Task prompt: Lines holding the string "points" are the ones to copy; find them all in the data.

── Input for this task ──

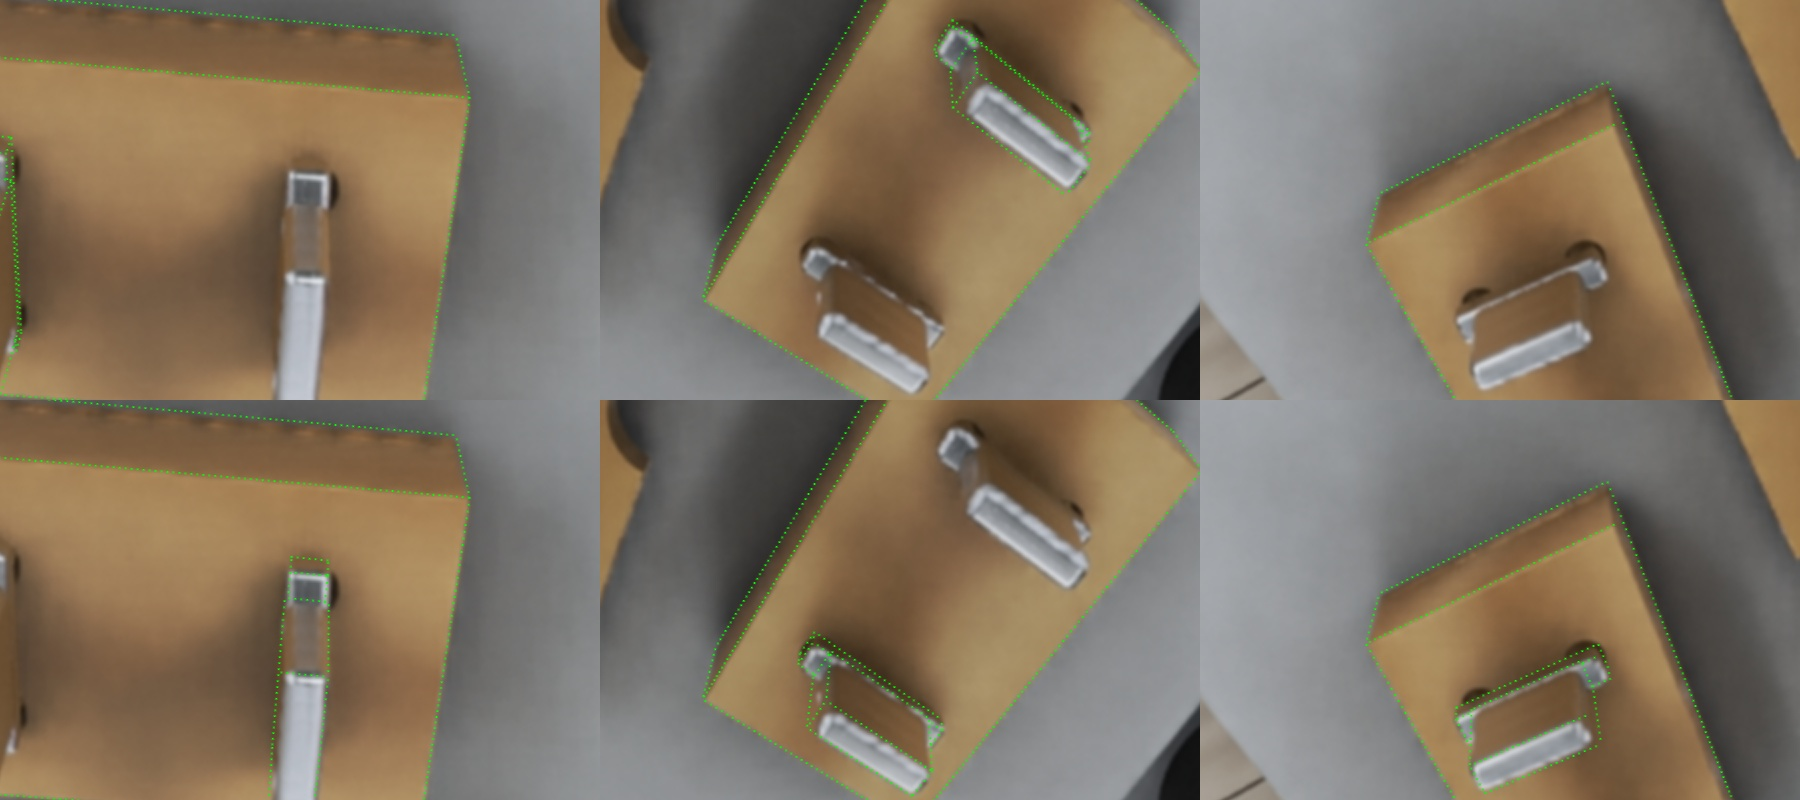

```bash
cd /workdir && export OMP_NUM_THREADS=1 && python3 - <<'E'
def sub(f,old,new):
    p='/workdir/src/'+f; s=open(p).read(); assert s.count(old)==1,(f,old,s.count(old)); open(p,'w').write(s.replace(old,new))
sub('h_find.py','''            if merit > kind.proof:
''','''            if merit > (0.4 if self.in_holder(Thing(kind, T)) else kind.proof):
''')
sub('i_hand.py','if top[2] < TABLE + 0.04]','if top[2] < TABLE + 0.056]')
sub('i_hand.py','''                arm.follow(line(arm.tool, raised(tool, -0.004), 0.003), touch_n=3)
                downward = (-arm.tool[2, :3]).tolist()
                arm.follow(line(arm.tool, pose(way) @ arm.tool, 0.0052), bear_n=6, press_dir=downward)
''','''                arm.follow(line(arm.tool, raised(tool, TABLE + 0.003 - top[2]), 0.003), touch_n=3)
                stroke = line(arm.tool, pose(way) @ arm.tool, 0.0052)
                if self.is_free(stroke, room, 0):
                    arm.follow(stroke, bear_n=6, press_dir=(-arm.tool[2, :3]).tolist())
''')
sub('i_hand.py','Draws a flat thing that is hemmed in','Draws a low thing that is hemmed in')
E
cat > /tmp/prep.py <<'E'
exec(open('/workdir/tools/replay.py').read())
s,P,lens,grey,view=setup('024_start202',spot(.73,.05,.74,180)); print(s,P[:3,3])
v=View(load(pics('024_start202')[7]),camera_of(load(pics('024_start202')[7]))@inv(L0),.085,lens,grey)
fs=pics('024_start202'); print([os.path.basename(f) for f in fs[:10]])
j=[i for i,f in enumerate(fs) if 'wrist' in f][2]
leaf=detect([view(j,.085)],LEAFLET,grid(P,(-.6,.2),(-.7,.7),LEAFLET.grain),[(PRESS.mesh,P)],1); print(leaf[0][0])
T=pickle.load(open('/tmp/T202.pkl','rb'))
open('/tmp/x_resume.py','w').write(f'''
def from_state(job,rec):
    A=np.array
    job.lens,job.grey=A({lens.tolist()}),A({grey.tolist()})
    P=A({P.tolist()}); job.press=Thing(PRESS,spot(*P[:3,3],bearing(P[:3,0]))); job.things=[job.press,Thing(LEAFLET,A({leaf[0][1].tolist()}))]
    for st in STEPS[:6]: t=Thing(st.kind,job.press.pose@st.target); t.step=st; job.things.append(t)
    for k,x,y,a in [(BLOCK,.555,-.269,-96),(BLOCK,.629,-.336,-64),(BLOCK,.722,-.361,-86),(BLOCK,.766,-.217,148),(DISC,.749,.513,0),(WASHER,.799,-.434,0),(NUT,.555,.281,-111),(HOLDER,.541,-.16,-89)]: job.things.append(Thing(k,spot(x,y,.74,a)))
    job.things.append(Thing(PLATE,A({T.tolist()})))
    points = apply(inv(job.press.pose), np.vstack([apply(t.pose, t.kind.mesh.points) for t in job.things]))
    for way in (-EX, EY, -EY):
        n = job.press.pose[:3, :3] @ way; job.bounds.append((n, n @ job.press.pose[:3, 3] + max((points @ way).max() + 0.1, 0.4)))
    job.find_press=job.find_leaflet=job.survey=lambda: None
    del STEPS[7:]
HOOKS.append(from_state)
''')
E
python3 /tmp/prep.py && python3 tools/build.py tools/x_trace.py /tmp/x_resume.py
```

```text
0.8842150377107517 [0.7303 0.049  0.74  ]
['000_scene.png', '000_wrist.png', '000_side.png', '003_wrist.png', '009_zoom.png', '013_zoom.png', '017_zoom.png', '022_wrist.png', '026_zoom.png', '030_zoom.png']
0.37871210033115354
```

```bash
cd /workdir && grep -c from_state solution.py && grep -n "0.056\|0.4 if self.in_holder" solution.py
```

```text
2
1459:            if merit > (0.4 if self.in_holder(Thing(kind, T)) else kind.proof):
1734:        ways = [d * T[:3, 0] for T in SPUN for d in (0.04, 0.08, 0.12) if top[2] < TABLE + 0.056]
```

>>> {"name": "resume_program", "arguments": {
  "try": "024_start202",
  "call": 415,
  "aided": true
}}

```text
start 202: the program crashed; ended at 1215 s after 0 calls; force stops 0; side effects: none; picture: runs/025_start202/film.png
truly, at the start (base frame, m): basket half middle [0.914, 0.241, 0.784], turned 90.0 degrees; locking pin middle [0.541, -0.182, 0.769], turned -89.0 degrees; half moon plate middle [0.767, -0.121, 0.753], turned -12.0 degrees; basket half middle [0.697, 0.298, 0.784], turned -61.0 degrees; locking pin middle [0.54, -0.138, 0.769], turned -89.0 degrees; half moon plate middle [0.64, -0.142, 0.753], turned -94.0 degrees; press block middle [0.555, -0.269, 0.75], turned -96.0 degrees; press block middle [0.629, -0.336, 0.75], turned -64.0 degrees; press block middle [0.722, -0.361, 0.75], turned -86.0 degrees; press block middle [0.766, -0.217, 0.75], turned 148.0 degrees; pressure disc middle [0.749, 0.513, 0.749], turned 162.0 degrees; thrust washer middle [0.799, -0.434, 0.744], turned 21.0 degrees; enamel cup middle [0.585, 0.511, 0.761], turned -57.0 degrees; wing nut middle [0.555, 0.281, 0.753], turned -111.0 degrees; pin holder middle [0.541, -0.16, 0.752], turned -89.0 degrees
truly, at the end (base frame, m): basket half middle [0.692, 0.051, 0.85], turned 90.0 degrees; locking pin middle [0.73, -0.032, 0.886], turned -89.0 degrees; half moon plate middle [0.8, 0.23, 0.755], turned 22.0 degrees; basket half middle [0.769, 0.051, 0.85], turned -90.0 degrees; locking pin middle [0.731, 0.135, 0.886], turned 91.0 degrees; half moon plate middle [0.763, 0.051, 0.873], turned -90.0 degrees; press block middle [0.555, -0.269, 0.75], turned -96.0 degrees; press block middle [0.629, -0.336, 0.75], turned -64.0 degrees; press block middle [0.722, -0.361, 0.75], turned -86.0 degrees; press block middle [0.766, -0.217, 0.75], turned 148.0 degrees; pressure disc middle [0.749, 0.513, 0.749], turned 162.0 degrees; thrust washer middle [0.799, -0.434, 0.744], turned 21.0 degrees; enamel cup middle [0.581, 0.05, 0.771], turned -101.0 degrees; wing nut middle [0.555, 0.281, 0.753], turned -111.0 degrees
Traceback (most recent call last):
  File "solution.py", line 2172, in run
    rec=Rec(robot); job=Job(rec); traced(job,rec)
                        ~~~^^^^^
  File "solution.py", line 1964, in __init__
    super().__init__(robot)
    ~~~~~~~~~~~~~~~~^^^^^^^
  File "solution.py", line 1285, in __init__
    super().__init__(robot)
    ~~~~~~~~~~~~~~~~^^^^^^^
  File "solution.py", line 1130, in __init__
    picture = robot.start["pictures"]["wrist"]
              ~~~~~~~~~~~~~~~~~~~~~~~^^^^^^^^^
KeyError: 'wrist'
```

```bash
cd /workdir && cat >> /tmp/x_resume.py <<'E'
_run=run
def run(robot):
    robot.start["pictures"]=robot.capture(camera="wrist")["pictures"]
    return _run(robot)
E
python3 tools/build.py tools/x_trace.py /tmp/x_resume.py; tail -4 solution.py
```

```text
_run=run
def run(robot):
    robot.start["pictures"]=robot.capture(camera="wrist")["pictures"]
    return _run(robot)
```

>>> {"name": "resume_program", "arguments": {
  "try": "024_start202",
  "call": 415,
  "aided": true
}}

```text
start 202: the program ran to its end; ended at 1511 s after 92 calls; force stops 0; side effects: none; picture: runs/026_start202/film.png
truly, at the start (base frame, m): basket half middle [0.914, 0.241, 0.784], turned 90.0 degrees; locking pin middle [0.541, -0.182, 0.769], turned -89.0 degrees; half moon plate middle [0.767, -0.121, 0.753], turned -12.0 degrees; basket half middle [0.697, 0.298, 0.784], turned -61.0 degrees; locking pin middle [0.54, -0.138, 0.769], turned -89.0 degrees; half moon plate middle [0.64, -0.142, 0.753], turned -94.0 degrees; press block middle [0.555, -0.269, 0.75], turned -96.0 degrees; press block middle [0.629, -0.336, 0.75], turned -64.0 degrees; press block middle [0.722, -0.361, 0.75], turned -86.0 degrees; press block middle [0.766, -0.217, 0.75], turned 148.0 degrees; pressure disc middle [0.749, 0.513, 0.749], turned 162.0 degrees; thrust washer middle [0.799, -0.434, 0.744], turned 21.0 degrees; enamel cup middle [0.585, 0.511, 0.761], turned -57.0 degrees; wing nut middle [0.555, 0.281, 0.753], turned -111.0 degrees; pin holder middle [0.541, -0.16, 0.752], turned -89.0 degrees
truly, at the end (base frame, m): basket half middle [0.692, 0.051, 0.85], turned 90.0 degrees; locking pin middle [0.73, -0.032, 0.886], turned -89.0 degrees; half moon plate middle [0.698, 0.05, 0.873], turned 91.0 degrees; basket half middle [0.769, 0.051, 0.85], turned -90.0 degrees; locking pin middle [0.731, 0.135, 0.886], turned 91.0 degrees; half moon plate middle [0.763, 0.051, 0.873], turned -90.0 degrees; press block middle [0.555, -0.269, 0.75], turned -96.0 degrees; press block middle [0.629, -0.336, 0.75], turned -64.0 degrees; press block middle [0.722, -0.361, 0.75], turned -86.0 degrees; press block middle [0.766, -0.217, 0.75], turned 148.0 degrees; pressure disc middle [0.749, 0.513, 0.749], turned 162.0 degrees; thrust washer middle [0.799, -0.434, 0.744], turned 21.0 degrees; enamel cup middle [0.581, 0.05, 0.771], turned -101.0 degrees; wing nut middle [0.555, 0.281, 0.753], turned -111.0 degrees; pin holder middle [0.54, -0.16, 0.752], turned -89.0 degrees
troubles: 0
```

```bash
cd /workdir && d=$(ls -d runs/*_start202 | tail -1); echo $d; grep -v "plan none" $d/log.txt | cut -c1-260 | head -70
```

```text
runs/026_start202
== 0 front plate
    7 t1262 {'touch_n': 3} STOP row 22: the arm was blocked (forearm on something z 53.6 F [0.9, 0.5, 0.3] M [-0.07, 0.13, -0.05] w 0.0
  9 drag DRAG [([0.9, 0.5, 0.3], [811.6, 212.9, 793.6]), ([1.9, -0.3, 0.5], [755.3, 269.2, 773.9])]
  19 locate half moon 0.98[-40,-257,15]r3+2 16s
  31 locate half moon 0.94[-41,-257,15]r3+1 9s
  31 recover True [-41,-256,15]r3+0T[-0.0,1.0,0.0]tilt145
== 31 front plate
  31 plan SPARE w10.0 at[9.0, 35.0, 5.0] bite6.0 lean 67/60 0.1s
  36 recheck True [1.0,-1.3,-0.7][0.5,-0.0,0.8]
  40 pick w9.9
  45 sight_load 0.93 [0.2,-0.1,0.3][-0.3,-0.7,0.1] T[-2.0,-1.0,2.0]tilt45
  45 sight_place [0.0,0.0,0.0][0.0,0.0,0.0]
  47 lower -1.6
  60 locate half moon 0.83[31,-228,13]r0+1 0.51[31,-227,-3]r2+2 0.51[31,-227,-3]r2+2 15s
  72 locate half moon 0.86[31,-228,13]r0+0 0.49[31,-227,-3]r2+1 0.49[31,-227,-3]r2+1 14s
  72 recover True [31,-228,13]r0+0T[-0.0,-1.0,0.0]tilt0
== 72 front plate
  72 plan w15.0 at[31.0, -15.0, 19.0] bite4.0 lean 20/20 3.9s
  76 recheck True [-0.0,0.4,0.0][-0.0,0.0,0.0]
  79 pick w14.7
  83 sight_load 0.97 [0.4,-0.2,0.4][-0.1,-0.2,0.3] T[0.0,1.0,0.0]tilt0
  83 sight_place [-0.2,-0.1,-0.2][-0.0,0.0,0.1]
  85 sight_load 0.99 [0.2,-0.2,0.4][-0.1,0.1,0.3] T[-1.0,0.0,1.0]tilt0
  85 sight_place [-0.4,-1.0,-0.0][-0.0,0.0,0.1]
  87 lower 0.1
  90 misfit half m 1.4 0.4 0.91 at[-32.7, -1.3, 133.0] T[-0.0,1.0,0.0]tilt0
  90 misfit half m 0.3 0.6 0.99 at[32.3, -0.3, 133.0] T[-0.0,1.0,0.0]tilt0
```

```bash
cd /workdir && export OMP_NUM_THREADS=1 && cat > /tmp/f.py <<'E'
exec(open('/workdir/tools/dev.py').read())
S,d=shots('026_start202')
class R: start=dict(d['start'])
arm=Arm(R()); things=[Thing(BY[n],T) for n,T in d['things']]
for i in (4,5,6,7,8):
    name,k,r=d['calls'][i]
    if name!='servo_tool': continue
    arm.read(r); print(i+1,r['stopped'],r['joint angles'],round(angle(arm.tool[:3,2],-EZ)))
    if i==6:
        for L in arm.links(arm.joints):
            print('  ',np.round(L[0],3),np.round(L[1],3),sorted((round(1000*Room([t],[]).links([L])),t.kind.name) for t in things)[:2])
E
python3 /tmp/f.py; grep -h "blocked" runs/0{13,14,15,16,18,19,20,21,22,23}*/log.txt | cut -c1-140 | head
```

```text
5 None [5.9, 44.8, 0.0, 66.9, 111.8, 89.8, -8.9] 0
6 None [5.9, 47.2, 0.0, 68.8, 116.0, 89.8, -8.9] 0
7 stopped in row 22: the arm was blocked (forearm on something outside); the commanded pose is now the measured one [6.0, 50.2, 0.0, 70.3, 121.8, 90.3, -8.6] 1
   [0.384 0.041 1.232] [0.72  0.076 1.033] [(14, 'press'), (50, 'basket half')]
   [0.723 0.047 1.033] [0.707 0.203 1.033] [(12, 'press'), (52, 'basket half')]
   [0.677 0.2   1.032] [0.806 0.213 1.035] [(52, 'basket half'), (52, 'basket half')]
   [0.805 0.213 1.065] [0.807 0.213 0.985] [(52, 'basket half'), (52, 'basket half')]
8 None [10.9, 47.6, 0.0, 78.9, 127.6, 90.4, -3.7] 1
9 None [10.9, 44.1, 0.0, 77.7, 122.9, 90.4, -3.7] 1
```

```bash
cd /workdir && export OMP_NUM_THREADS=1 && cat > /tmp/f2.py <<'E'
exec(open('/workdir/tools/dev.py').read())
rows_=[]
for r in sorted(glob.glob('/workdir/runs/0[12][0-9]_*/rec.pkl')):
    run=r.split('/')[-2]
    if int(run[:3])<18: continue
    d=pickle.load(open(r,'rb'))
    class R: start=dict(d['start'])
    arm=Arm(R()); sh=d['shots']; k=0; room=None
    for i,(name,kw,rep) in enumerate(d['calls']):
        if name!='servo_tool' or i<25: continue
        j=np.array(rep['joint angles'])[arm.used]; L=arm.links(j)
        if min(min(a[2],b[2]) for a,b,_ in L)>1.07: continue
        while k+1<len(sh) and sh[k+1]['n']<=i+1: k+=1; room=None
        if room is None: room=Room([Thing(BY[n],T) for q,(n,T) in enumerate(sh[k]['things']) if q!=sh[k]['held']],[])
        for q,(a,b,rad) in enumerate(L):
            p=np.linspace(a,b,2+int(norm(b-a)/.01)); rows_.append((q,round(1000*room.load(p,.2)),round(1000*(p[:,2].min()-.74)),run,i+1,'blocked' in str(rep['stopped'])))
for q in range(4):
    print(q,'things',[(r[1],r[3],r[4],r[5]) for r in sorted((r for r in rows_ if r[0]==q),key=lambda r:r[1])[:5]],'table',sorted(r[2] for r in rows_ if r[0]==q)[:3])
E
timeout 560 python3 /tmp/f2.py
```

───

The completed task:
    points = apply(inv(job.press.pose), np.vstack([apply(t.pose, t.kind.mesh.points) for t in job.things]))
        n = job.press.pose[:3, :3] @ way; job.bounds.append((n, n @ job.press.pose[:3, 3] + max((points @ way).max() + 0.1, 0.4)))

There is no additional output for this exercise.